1. The case is not one for general average contribution, because the stranding from which the losses, expenses, and sacrifices resulted was caused by negligent navigation.
2. The average agreement signed by the cross-respondent does not bind it to pay the amount shown to be due by the average statement, regardless of the cause of the stranding.
Discussion: The first of the foregoing conclusions does not require elaboration. It is an elementary principle of the law of average. The charter party in the present case did not contain a Jason clause.
As to the second conclusion: It appeared that upon “arrival in New York, and before discharge of the cargo, the cross-respondent, in order to obtain delivery, signed an agreement which is in evidence by which it covenanted that “ * * * so much of the losses and expenses aforesaid as upon an adjustment of the same to be stated by Johnson & Higgins, Average Adjusters, according to the provisions of the contract of affreightment and to the laws and usages applicable, may be shown by the statement to be a charge upon said cargo, * * * shall be paid by us. * * * ” This is a familiar form of average agreement, and substantially similar agreements or bonds have been before the courts many times. I do not find that the contention has ever been made that the legal operation and effect of an average agreement of this kind is anything more than to fix the measure of the obligor’s liability and secure payment of the amount unless it shall afterward appear that it was not a case for general average. 24 R.C.L., § 556, p. 1450; Cheraw & Sal*41isbury Railroad Company v. Broadnax, 109 Pa. 432, 1 A. 228, 58 Am.Rep. 733.
Average agreements or bonds are allowed and recognized by the admiralty courts, as a substitute for the common-law lien for general average which the ship owner has upon the cargo. The ship owner who attempted to enforce his lien by holding the cargo against a tender by the cargo owner in settlement of general average found himself in a difficult position. He was bound to assert his lien for the benefit of other interests, The Santa Ana (C.C.A.) 154 F. 800, but it was impossible to fix the amount accurately until the cargo had been valued and that could not be done until after delivery. Besides, if he undertook to hold it after discharge, though he might not lose his lien, he would have to bear the cost of warehousing it. As a result, the practice early obtained of exacting agreements of this kind from the cargo owners, sometimes in the form of a bond with surety, sometimes accompanied by a deposit, and sometimes guaranteed by the underwriters.
The origin and history of average agreements is fully discussed in Huth v. Lamport, 16 Q.B.D. 442, 735, and in the American cases of Wellman v. Morse (C.C.A.) 76 F. 573, 581; The Nesco (D.C.) 47 F.(2d) 643; Lowndes, General Average (6th Ed.) § 77; Congdon, General Average, p. 156.

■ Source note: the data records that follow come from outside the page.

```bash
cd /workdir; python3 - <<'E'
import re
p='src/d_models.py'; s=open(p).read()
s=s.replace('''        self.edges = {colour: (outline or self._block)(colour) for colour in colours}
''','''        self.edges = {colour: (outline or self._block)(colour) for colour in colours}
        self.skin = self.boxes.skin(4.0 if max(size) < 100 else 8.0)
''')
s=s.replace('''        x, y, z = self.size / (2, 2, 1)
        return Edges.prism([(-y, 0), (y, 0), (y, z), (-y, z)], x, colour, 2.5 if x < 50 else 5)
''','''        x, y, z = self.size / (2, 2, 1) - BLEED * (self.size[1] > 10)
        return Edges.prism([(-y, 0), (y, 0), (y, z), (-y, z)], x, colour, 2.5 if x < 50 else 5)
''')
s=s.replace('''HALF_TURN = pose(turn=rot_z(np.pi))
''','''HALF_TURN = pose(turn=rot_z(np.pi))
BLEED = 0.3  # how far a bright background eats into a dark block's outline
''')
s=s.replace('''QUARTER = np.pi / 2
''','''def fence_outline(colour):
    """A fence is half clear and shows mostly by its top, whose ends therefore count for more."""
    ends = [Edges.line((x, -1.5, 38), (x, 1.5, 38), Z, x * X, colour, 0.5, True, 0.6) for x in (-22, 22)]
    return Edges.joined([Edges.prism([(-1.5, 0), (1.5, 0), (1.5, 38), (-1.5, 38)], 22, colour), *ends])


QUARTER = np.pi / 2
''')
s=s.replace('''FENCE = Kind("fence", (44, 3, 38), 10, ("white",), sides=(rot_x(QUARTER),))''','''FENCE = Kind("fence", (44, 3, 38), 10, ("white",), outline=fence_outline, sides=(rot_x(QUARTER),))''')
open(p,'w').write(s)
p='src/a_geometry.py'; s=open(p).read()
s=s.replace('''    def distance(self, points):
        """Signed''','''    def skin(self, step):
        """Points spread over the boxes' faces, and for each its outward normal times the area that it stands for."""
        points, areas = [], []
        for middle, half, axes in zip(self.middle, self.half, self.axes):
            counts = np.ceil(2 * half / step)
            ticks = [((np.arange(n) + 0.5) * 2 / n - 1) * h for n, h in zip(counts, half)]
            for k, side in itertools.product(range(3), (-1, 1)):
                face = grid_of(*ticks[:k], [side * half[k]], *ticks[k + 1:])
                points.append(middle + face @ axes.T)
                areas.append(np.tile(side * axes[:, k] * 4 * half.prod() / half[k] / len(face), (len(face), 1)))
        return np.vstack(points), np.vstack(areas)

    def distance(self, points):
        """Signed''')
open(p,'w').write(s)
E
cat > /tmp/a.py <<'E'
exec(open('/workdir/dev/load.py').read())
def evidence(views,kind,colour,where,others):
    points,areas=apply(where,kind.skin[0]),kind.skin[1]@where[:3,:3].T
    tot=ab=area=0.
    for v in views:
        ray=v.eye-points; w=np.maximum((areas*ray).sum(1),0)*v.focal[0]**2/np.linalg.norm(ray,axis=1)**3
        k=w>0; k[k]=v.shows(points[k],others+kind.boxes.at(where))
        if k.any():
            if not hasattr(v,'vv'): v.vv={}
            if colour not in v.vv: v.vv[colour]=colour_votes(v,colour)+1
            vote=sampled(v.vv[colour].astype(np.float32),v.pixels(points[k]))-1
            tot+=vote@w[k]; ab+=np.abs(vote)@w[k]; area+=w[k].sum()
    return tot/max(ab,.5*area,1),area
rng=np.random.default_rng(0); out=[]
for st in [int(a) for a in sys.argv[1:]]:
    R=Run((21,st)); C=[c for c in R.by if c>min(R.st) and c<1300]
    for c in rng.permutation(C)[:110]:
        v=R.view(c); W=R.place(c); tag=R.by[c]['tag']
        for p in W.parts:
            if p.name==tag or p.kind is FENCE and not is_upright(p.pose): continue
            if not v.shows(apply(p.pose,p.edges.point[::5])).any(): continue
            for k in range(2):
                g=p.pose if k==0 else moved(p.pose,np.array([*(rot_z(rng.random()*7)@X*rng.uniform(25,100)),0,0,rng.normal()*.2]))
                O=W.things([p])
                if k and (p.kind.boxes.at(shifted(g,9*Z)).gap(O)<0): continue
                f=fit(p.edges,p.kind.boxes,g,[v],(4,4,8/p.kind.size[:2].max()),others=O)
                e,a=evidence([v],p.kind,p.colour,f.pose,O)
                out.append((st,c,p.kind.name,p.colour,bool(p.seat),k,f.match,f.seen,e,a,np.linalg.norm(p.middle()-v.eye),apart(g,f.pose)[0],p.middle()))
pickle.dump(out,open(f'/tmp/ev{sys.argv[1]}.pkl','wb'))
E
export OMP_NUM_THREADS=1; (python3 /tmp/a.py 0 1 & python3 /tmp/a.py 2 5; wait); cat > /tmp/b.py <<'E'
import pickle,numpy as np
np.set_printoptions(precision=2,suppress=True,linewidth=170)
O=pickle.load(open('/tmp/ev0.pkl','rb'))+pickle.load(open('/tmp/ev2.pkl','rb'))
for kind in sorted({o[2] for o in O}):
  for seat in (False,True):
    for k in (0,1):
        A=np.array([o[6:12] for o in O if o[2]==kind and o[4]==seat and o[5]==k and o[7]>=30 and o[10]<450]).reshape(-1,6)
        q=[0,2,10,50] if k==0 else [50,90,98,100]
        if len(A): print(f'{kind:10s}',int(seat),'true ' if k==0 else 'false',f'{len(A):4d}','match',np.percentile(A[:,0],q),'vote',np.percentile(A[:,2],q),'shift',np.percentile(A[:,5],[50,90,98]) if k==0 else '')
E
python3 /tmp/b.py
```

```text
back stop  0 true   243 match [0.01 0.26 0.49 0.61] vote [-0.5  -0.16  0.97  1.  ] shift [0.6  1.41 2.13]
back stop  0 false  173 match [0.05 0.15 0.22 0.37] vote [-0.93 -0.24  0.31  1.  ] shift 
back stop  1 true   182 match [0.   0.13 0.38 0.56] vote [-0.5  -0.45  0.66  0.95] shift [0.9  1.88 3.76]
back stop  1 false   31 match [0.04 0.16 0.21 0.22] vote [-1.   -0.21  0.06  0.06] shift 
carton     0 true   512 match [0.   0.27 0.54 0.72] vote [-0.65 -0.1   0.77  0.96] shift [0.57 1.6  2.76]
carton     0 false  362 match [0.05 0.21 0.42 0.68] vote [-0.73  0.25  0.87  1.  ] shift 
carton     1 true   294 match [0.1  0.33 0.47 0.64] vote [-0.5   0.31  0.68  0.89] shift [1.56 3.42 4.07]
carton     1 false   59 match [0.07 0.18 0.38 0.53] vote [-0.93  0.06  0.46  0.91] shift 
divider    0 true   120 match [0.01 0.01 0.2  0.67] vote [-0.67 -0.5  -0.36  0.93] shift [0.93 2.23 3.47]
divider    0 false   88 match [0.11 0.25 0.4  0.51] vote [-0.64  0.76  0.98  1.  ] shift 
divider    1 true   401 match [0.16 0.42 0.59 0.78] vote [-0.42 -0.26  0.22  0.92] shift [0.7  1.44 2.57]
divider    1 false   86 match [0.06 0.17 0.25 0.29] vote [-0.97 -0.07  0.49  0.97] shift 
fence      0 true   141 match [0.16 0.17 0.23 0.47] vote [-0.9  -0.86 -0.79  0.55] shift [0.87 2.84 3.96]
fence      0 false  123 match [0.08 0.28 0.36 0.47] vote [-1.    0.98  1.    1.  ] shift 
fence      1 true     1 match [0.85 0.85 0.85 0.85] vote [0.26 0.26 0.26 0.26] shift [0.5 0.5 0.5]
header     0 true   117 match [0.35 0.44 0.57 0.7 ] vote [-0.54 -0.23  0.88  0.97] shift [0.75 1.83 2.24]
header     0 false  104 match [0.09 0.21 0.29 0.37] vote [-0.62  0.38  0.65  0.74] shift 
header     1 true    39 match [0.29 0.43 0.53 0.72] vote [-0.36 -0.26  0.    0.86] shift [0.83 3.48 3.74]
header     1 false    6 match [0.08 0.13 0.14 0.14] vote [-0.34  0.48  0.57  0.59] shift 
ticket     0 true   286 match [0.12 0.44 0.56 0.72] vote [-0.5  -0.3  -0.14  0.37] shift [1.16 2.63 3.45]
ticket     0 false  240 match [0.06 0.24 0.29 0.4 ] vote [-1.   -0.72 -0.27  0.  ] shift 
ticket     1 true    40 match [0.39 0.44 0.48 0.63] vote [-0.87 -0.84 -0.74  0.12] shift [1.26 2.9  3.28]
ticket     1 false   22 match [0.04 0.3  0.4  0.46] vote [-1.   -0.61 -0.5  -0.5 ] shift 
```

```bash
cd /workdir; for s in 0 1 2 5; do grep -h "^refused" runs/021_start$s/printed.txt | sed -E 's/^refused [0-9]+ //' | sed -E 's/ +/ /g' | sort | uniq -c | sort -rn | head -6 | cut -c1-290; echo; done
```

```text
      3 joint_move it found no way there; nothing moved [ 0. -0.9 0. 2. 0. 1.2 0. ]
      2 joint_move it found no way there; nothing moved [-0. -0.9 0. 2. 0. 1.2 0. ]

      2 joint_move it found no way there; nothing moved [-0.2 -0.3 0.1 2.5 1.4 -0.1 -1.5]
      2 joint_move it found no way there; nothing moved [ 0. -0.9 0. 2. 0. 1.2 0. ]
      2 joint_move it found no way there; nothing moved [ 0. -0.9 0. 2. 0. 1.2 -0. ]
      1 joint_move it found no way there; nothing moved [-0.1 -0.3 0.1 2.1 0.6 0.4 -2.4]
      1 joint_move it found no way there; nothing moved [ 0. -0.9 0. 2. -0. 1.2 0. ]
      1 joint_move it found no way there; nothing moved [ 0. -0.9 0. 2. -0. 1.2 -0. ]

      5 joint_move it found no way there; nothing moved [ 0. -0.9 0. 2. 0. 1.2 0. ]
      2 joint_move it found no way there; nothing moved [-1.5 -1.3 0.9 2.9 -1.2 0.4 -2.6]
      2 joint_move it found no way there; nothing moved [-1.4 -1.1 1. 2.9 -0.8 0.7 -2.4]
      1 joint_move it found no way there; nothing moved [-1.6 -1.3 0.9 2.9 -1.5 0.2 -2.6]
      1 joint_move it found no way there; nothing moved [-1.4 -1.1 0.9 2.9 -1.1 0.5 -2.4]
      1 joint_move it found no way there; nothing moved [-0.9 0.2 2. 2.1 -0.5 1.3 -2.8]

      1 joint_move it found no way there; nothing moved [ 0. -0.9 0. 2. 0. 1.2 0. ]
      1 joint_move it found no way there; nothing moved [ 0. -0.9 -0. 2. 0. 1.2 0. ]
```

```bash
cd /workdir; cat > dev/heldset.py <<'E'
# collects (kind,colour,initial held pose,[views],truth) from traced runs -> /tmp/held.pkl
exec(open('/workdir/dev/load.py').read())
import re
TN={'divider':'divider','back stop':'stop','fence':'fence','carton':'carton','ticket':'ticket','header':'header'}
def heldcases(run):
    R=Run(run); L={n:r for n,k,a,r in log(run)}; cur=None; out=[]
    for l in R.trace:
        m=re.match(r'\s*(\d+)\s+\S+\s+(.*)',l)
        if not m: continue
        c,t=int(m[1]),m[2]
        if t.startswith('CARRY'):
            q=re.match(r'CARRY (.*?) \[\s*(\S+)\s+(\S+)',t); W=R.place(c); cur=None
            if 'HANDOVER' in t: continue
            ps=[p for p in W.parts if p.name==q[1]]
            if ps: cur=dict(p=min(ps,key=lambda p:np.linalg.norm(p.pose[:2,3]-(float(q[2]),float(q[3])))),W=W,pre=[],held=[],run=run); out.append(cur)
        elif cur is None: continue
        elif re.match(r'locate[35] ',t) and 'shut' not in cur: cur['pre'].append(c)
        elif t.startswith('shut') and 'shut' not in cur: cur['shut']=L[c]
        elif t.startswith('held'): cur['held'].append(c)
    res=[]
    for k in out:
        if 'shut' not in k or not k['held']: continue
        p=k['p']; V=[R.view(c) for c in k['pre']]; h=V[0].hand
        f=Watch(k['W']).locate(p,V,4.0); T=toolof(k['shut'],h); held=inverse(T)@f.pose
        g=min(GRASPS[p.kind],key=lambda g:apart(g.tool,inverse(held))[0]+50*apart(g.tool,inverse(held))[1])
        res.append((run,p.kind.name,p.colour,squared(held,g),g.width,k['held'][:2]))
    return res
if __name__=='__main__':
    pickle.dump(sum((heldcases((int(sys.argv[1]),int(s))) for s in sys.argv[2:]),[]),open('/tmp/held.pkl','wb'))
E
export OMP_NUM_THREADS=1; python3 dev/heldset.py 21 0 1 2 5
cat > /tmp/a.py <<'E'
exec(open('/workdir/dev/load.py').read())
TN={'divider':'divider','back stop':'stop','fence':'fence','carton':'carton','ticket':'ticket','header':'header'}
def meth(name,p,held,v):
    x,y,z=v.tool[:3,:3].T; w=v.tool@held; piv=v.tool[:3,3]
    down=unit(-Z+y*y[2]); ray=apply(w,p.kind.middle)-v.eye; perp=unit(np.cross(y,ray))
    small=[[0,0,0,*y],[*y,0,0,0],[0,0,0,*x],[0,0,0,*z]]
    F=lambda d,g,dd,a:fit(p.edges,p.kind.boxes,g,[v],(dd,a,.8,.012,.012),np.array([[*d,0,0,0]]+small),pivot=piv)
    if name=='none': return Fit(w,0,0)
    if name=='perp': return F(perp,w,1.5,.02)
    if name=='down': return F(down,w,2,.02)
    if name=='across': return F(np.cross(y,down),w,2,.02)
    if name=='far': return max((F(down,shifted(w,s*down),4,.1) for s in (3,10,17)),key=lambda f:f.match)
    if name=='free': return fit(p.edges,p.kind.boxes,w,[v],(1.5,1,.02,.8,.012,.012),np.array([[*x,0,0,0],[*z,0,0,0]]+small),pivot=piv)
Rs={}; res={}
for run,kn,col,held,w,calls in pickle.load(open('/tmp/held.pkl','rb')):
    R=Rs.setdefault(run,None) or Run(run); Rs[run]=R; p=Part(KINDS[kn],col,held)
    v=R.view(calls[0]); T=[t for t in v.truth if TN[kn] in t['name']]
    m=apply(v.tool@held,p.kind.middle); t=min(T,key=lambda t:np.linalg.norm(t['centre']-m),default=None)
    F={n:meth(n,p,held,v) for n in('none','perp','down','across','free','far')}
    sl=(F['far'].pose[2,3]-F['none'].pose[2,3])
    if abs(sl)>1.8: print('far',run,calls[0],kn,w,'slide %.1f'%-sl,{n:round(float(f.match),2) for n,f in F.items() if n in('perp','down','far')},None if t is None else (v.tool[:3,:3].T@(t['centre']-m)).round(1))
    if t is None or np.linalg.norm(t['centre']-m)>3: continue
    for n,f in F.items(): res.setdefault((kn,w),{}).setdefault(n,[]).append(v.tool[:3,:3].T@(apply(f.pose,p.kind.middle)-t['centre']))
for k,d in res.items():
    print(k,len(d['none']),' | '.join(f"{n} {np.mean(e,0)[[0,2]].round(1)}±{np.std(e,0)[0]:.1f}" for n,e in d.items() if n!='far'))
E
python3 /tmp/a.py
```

Since the agreement in its essence was intended to take the place of the lien, it would seem but reasonable that the ship owner’s rights under it should rise no higher than what they would be if he were asserting his lien.
The Nesco, supra, The Caserta, 1932 A.M.C. 51, and the recent Supreme Court decision in the United States v. Atlantic Mutual Ins. Co. (May 25, 1936) 298 U.S. 483, 56 S.Ct. 889, 80 L.Ed. 1296, all have to do with the admissibility and effect as evidence of a general average statement prepared ex parte at the direction of the ship owner and are consequently beside the point. In Wellman v. Morse, supra, however, the ship_ owner required a bond very similar to the agreement in this case. The cargo owner refused to sign it without an additional provision, and one of the questions involved was, whether the cargo owner had the right to insist upon his proposed addition. The court held that it was unreasonable to ask for it. Stating the rights and liabilities of parties on the tender of an average agreement, the court said, “ * * * the result of the case [Huth v. Lamport] shows that anything which in substance demands more than this, [referring to a form of average agreement known as the ‘London Form’ which was conditioned in the simplest terms to pay the obligor’s share of general average when called upon] or which would in any way prejudice the owner of the cargo in denying the entire liability, or in questioning the amount of it if the liability was established, or which would close any of the methods which the law gives for ascertaining and’ determining the existence or extent of liability, cannot receive the approval of the courts. On the other hand, it is evident, reciprocally, that the master, on surrendering his lien, is entitled to demand security of an effectual character, and of such nature as will leave open, in his behalf, all legal methods of determining any controversy which may arise, and of promptly enforcing whatever amount the result of such determination may show he is entitled to. While, on the one hand, he cannot foreclose any questions which the owner of the cargo is entitled to have determined,” etc. After thus pointing out the limits of what the ship owner was entitled to demand, the court held that the average bond without the clause insisted upon by the cargo owner, met the legal requirements.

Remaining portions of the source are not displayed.